72.      In that regard, in its judgment in Kyrian, (49) the Court held that it ‘cannot be ruled out that, exceptionally, the bodies of the Member State in which the requested authority is situated will be authorised to review whether the enforcement of the instrument is liable, in particular, to be contrary to the public policy of that last mentioned State and, where appropriate, to refuse to grant assistance in whole or in part or to make it subject to fulfilling certain conditions’. (50) According to the Court, ‘it is hard to imagine that an instrument permitting the enforcement of the claim would be enforced by that Member State if that enforcement were liable to be contrary to [its] public policy’. (51) In a subsequent judgment, the judgment in Donnellan, (52) the Court applied that principle and authorised such a refusal where the implementation of the provisions of the directive on mutual assistance led to an infringement of fundamental rights owing to failure to notify the person concerned, namely Article 47 of the Charter of Fundamental Rights of the European Union. (53) In doing so, the Court applied its standard case-law on the limitation of the principle of mutual confidence (54) in a context in which the application of that principle led to a possible infringement of fundamental rights.

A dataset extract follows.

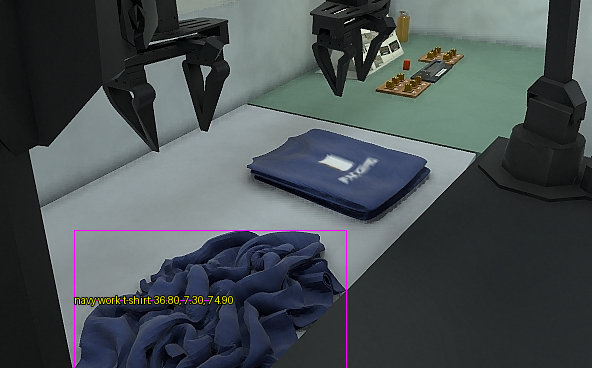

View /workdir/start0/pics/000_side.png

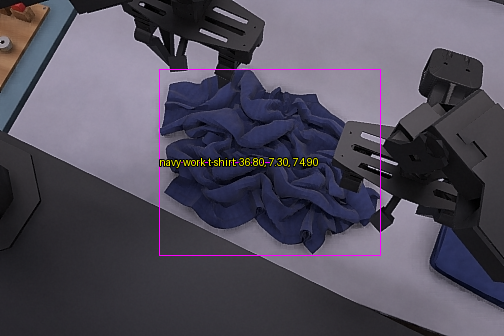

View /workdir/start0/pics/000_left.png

73.      Nonetheless, in the present case, the Court is required to determine whether there are grounds for refusing such a request for assistance where it is established that there is a duplication of a tax claim relating to excise duties. (55) Where the Member State applies EU law, may such a duplication constitute a ground for refusing a request for assistance relating to the collection of tax? In that regard, before examining the hypothesis of a possible breach of public policy or fundamental rights, I consider it appropriate to ascertain whether the answer to that question may not arise from the relevant provisions of secondary law.

2.      The obligation for the bodies of the applicant Member State to verify the competence of the authorities of that State

74.      In my view, the question referred for a preliminary ruling can be answered only in the negative.

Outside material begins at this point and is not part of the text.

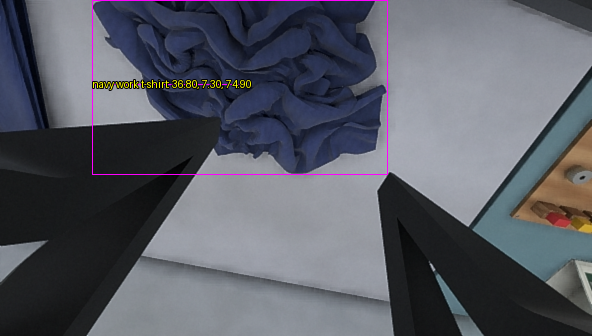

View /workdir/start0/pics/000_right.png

75.      As already stated in points 47 to 50 of this Opinion, it follows from the structure of Directive 92/12 that a product subject to excise duty can be released for consumption only once, since excise duties are chargeable when a product is released for consumption, irrespective of whether it is released lawfully or irregularly. For the purposes of such chargeability, under Article 20 of Directive 92/12, the departure of products from the excise duty suspension arrangement as a result of an offence or irregularity committed in the course of their movement is treated as the release of those products for consumption. However, as stated in point 56 of this Opinion, in accordance with that provision, only the first offence or irregularity resulting in the departure of the products in the course of movement from the excise duty suspension arrangement is considered to be relevant. Nonetheless, the existence of disputes concerning the determination of the place of such an offence or such an irregularity cannot be precluded in practice.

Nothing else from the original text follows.